Challenge of Corneal Ulcer Healing: A Novel Conceptual Framework, the "Triad" of Corneal Ulcer Healing/Corneal Neovascularization/Intraocular Pressure, and Avascular Tendon Healing, for Evaluation of Corneal Ulcer Therapy, Therapy of Neovascularization, Glaucoma Therapy, and Pentadecapeptide BPC 157 Efficacy. | Pepdox
Challenge of Corneal Ulcer Healing: A Novel Conceptual Framework, the "Triad" of Corneal Ulcer Healing/Corneal Neovascularization/Intraocular Pressure, and Avascular Tendon Healing, for Evaluation of Corneal Ulcer Therapy, Therapy of Neovascularization, Glaucoma Therapy, and Pentadecapeptide BPC 157 Efficacy.
Proposes a novel conceptual framework—a 'triad' of corneal ulcer healing, corneal neovascularization, and intraocular pressure—for evaluating therapies including BPC 157 for corneal ulcers and glaucoma. Preclinical studies showed BPC 157 accelerated corneal healing, modulated neovascularization, and maintained intraocular pressure. Extends the analysis to avascular tissues like tendon where similar healing principles apply.
Abstract
To better address the challenge of corneal ulcer healing, with already available standard agents, and those recently introduced, such as stable gastric pentadecapeptide BPC 157, we introduced a novel conceptual framework-the "triad" of corneal ulcer healing↔corneal neovascularization↔intraocular pressure-and extended it to avascular tissues such as tendon. Within this framework, cytoprotection serves as the unifying principle, underscoring that therapeutic effects are not isolated but interconnected. Preclinical studies with BPC 157 therapy, as a cytoprotection agent, illustrate this integration.

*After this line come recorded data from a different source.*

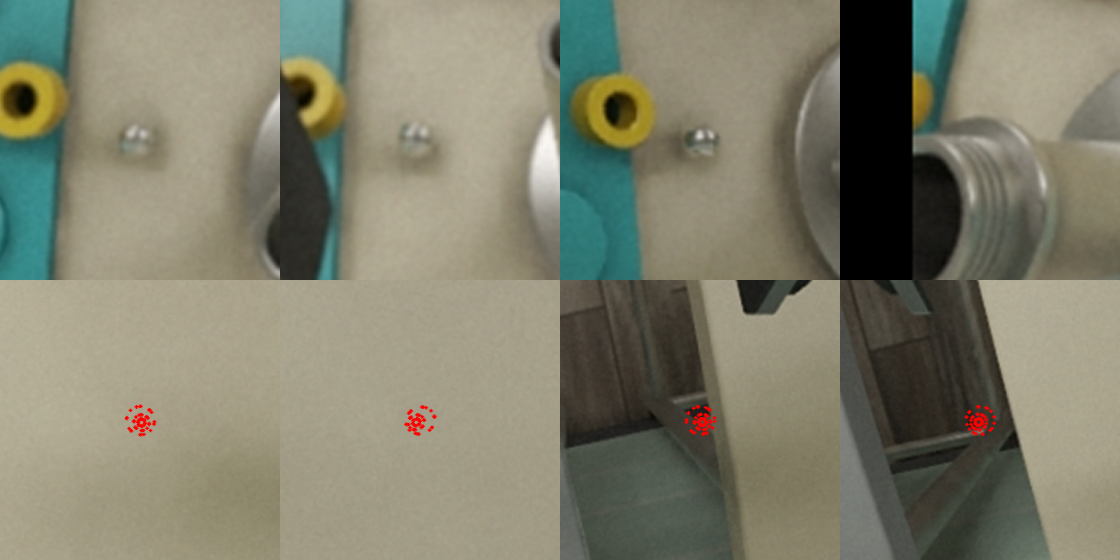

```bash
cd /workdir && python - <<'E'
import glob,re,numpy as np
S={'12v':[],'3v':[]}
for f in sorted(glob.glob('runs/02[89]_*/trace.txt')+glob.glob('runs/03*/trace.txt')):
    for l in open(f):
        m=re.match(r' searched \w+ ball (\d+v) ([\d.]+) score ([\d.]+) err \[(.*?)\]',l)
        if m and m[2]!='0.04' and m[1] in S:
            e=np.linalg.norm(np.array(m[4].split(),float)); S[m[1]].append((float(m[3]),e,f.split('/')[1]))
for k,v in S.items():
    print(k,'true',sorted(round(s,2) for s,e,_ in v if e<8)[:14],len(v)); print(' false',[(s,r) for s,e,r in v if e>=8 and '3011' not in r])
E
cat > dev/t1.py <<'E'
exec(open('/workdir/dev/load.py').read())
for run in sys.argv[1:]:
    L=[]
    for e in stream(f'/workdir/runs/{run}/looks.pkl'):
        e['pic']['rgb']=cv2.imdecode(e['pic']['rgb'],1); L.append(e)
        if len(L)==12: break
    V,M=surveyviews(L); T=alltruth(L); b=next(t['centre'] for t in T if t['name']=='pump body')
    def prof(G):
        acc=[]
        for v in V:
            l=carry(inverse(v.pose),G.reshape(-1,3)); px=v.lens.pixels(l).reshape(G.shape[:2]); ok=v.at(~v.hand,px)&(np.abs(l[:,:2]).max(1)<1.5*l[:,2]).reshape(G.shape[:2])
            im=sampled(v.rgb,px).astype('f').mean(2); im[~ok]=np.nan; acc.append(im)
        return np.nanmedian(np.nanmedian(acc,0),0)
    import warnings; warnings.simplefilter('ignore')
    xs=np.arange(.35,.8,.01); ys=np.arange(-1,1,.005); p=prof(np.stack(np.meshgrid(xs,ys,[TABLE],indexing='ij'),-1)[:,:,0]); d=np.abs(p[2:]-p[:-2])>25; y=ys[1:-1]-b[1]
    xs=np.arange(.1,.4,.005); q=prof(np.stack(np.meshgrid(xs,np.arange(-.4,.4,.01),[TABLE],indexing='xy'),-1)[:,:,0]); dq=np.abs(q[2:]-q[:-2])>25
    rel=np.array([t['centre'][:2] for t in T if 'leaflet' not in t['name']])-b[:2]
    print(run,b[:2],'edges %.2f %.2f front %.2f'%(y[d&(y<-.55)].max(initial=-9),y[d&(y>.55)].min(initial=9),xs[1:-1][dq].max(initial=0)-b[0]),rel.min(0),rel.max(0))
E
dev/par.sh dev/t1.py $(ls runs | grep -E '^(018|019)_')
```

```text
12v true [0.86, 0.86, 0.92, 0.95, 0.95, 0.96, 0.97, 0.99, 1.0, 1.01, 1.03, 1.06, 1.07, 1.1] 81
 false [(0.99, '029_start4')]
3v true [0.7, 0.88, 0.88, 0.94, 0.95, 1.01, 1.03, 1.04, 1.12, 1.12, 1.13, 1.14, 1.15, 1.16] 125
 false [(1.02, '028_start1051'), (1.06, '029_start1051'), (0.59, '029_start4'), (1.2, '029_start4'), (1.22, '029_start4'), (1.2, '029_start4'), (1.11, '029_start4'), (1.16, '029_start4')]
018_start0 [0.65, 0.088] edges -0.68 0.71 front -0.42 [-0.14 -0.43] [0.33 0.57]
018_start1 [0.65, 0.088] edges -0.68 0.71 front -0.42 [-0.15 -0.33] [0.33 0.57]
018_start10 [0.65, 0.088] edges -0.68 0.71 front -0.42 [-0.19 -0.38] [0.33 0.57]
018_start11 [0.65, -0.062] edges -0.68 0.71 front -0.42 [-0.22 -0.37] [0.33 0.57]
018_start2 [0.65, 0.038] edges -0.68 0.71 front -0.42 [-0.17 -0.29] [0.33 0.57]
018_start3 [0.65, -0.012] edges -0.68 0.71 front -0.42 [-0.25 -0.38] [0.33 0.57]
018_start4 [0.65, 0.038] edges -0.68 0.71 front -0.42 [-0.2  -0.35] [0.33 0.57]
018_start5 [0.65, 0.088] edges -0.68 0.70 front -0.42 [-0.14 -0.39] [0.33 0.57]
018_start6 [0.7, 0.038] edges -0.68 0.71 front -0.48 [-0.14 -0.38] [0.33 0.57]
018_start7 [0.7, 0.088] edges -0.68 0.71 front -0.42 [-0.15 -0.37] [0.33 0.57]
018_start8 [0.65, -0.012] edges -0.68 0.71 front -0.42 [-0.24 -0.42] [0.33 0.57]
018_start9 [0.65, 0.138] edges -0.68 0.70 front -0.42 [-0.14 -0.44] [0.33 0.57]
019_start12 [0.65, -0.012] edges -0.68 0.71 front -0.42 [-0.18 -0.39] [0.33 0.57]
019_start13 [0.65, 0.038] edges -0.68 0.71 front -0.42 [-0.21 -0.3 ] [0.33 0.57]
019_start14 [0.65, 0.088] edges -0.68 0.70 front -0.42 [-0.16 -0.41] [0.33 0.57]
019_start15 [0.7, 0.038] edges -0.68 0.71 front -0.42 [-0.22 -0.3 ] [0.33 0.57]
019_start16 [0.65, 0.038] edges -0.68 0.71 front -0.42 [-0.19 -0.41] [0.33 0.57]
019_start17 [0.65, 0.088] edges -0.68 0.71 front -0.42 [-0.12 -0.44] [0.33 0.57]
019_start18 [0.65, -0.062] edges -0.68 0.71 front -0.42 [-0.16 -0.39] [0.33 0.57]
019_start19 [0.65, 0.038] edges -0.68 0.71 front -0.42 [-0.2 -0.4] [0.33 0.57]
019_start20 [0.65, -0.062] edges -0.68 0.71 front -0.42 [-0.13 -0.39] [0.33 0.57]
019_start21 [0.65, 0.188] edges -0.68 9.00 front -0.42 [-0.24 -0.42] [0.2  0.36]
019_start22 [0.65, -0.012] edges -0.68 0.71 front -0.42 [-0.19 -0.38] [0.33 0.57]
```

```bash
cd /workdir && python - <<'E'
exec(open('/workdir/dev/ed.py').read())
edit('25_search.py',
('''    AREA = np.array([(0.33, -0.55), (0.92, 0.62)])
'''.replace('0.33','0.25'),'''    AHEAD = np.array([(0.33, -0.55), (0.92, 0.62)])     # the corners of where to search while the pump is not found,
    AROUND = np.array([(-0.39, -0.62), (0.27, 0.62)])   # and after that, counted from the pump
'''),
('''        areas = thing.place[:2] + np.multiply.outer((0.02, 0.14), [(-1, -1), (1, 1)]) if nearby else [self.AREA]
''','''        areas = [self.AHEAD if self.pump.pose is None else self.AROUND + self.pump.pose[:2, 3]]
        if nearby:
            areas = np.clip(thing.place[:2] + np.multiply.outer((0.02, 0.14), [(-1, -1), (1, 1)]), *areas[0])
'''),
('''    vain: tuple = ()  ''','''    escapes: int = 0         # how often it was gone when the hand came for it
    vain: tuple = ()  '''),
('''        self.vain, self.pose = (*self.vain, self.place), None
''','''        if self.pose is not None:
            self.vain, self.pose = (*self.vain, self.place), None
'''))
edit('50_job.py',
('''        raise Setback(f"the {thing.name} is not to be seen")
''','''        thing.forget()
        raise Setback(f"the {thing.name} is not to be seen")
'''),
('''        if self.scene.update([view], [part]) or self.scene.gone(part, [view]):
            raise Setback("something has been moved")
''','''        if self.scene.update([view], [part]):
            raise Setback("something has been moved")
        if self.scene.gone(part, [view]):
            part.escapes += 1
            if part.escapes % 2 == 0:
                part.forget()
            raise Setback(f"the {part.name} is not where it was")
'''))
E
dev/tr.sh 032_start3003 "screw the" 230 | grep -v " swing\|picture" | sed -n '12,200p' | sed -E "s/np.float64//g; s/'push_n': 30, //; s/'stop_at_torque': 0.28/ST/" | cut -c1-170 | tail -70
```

BPC 157 rapidly normalizes elevated intraocular pressure in glaucomatous rats, preserves retinal integrity, restores pupil function, maintains corneal transparency during ulcer or abrasion healing, and counteracts both corneal neovascularization and dry eye. In parallel, its consistent efficacy in tendon injury models highlights a cytoprotective specificity across avascular tissues. The cornea's "angiogenic privilege," preserved during healing and tendon recovery together, provides strong proof of concept. Furthermore, mapping standard therapeutic agents used for corneal ulcers, neovascularization, or glaucoma onto this triad, and linking them with tendon healing, reveals both shared pathways and inconsistencies across existing drug classes. Analyzed were the ascorbate, fibronectin, hyaluronic acid, metalloproteinase inhibitors, EGF, FGF, NGF, insulin, and IGF-1 (corneal ulcer healing), the antiangiogenic agents (endostatin, PAI-1, PEDF, angiostatin, TSP-1, TSP-2, IFN-α), corticosteroids, NSAIDs, cyclosporine A, anti-VEGF drops (treatment of corneal neovascularization), and alpha 2-agonists, beta-blockers, carboanhydrase inhibitors, muscarinic agonists, Rho-kinase inhibitors, and prostaglandin analogs (glaucoma). Taken together, these findings advance cytoprotection as a unifying therapeutic paradigm, with BPC 157 emerging as its first exemplar, and encourage further translational research toward clinical application.